Saturday, October 31, 2009

Castles, Gardens and All Hallow’s Eve

Heather - Saturday 31 Oct 2009. Kenilworth Castle is amazing. Building was commenced in around 1200 and has been extended in 3 stages over the next 500 years and occupied by Kings until it was ordered desecrated by royalty in 1700’s in order to keep out the Welsh. Talk about the bill for renovation. Well worth seeing the ruins which are remarkably in tact. The strange thing was that while the castle was destroyed the Gate House next to it was not and has kept farmers graziers comfortably homed for the next 300 years. The manor house is currently occupied however it was open on the day we visited and contained displays of the visit of Queen Victoria, the Earl of Leicester and the untimely death of his wife including original documents. 

Kenilworth CastleKenilworth Castle
Kenilworth Castle

The gardens have been restored if not the castle and they are really lovely. A shame we are not seeing them in spring or summer. We have plenty of pictures for mum of the knot garden created by the Earl of Leicester for Queen Victoria and her privy garden. 

The tapestries, beddings and curtains are original and the fabrics are in remarkable tact. Green seems to have been the colour in the Victorian age. The lady of the house generally appears to be the one who tapestries the curtain. We also found out that the reason for the small windows in the castle was to keep the castle warm. No double glazing).

Following the castle ruins, we went to Warwick to see an functioning castle. It turned out in fact to be a version of Disneyland. At least the money will assist with the upkeep. We were there rather late and so only walked around the outside.

Whilst in Warwick we also visited the museum of the local regiment, the Warwickshire Yeoman, the Teddy Bear Lancers. Information of this regiment has only recently been gathered with World War II gentlemen now in their eighties. A large amount of memorabilia, uniforms and historical accounts have been gathered. They were certainly a force to be reckoned with from the Boer War to today.

Two things of note for me in Warwick were the air raid shelter and the public lavatories. The first rather speaks for itself as it appears to be rather forgotten and neglected. It was well built for the speed at which it would have needed to be constructed to protect families and loved ones etc.

As for the hand washing system in the public lavatories, you had to push a button for soap, one for water and one for hot air. They were not in order however and a kindly American lady happily demonstrated the facility as she herself had dried soap on her hands before finding the water button which enthusiastically splashed you with water rather than your hands.

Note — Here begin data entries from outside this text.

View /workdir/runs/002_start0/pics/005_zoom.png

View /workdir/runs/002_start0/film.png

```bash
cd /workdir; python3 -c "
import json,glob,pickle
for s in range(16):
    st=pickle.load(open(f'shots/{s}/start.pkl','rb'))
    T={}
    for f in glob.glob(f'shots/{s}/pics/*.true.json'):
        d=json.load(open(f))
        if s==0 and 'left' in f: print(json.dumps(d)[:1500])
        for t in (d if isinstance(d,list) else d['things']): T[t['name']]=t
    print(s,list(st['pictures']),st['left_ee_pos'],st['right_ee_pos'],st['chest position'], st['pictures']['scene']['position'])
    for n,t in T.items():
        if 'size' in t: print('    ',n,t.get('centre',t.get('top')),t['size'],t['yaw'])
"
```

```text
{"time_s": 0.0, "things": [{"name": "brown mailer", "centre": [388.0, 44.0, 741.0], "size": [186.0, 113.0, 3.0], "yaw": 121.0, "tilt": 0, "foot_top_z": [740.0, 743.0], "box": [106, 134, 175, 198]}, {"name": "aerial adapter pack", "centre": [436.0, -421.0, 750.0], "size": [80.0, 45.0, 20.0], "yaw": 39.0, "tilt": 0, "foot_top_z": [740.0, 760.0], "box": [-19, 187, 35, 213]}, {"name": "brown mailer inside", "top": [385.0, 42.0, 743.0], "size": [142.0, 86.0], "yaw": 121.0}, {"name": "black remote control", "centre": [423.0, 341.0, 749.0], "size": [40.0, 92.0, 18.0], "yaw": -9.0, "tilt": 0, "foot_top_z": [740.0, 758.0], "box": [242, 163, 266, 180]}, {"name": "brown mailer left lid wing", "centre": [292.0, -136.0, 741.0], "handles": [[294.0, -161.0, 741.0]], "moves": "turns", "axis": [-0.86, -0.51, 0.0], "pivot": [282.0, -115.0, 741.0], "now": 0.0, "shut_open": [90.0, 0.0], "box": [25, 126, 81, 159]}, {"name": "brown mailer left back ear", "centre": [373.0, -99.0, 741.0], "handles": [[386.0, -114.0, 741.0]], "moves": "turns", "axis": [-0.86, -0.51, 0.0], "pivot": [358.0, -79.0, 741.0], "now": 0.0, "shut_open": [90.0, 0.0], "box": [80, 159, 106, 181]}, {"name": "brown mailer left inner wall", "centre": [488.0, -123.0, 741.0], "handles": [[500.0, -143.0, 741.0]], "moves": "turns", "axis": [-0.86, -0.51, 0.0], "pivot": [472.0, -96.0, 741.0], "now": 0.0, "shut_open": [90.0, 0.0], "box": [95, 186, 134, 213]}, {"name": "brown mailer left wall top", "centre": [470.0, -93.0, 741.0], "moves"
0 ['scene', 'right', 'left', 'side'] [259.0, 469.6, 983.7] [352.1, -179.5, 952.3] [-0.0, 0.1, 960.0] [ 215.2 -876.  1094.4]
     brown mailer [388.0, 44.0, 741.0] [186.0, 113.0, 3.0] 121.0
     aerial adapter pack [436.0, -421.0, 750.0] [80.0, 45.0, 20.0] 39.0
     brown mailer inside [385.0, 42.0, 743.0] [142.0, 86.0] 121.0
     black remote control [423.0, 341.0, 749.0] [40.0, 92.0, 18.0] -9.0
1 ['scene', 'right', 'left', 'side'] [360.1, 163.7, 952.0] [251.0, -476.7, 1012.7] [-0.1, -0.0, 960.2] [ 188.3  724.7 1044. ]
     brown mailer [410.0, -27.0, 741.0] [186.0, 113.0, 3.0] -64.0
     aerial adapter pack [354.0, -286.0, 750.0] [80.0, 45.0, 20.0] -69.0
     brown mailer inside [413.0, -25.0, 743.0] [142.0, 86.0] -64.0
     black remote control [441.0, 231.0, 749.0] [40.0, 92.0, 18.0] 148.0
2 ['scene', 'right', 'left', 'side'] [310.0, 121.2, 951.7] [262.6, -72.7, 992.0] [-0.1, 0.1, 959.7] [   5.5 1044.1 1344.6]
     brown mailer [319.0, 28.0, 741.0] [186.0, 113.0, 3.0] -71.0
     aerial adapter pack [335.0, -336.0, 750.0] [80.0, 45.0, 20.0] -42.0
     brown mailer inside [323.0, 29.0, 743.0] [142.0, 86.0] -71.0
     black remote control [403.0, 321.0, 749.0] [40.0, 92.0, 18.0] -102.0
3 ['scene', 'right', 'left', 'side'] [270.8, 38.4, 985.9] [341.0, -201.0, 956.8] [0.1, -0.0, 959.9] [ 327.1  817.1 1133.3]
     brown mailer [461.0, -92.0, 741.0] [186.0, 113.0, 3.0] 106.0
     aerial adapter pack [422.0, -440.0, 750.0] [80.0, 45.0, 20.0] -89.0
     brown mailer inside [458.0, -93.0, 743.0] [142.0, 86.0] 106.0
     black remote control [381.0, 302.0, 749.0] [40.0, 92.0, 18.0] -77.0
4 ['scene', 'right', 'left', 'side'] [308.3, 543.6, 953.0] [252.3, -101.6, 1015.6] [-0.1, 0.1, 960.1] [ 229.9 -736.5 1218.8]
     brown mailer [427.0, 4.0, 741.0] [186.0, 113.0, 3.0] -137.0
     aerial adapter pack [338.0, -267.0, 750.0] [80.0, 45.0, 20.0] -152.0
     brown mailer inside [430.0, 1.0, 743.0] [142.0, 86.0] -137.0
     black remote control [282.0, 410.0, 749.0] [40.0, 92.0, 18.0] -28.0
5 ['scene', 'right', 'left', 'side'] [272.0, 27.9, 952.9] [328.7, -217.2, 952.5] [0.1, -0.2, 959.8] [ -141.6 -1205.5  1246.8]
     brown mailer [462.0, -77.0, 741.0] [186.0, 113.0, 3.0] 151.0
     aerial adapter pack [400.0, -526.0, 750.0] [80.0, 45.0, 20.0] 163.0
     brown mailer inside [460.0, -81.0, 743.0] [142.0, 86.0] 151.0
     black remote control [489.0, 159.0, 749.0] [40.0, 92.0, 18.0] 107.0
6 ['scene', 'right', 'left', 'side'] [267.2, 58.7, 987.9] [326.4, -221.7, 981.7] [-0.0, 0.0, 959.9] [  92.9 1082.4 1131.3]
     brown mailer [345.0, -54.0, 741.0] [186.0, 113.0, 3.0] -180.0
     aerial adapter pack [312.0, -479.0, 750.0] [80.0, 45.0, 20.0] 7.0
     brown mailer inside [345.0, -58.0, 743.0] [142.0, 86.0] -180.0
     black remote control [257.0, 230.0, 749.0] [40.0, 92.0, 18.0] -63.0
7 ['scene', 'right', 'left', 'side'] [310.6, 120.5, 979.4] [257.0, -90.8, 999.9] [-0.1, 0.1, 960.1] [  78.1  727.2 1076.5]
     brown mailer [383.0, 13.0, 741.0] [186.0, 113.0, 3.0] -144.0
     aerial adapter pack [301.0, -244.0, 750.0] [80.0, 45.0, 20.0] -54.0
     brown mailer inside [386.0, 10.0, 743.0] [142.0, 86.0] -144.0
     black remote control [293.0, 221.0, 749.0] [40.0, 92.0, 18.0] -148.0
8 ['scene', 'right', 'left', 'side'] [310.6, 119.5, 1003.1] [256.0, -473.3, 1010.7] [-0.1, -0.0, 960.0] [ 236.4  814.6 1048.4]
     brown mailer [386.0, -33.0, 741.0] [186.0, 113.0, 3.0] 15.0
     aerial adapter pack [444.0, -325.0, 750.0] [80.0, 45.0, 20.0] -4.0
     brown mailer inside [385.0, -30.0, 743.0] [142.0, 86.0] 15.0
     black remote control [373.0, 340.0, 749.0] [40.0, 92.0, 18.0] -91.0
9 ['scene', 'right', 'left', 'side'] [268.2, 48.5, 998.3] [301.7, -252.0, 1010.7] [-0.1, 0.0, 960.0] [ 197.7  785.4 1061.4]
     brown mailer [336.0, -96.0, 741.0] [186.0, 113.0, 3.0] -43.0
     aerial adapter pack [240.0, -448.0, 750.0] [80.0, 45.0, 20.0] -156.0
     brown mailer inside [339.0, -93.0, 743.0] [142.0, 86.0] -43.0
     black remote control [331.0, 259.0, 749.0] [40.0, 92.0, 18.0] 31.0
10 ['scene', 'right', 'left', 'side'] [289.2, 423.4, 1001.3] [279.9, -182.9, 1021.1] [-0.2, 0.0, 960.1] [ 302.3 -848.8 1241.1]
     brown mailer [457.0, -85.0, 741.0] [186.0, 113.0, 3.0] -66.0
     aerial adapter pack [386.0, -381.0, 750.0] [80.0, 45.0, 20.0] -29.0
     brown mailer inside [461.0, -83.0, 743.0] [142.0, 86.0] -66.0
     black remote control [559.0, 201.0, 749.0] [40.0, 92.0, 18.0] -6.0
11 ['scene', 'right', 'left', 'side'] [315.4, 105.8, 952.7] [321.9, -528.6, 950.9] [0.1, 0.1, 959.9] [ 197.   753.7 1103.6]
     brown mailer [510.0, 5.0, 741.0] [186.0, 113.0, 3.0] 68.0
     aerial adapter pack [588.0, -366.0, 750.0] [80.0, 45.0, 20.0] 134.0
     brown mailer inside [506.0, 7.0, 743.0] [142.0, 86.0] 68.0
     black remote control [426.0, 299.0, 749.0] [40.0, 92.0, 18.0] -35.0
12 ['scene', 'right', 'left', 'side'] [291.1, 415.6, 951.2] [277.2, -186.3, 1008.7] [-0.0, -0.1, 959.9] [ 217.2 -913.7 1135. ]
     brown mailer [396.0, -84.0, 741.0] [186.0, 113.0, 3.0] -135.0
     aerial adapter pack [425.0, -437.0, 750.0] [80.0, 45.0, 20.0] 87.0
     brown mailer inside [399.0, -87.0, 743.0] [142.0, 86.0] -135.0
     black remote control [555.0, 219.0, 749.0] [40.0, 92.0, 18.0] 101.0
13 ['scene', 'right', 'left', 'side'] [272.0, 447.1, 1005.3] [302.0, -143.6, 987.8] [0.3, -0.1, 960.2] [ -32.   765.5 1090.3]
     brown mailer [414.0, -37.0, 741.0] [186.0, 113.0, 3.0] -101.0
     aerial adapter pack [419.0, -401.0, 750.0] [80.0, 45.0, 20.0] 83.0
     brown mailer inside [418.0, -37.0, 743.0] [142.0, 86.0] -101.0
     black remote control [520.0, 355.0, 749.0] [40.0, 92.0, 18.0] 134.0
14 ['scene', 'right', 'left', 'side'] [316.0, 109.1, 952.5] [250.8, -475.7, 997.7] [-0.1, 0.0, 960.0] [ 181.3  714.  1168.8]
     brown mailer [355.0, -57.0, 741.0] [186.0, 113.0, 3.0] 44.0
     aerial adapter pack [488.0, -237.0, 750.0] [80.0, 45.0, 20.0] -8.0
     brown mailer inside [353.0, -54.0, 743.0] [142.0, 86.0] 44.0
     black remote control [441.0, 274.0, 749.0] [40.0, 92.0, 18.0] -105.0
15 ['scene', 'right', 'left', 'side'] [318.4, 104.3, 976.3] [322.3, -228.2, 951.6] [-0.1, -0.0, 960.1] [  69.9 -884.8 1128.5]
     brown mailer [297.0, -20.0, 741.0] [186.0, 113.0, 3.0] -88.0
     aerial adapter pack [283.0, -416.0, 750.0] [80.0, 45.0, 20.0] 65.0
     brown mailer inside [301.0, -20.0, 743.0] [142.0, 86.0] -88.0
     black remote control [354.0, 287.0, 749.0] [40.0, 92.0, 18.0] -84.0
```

All Hallow’s Eve seems to be a notable event in England as everywhere we went we saw families dressed up in various costumes from the very early morning. As one person stated, this has occurred only recently with American influence.

Being All Hallow’s Eve, we arrived late in the evening at our accommodation at Shenstone, near Lichfield only to find they had no record of us and their internet system was down. 

All text and photographs are Copyright ©2009 Paul Anslow. All rights reserved.

Friday, October 30, 2009

Laundry, Vegetables and Shakespeare

Heather - Friday 30 Oct 2009. We did our laundry at the local launderette, had a great chat with the girl who worked there and also had a brief wander around Kenilworth. We found the allotments. There was about a mile of worth of garden plots, greenhouses and sheds. This would really be worth seeing in spring, as these were being harvested and prepared for the next veggie seasons. In the background was a windmill and we are planning to take a closer look.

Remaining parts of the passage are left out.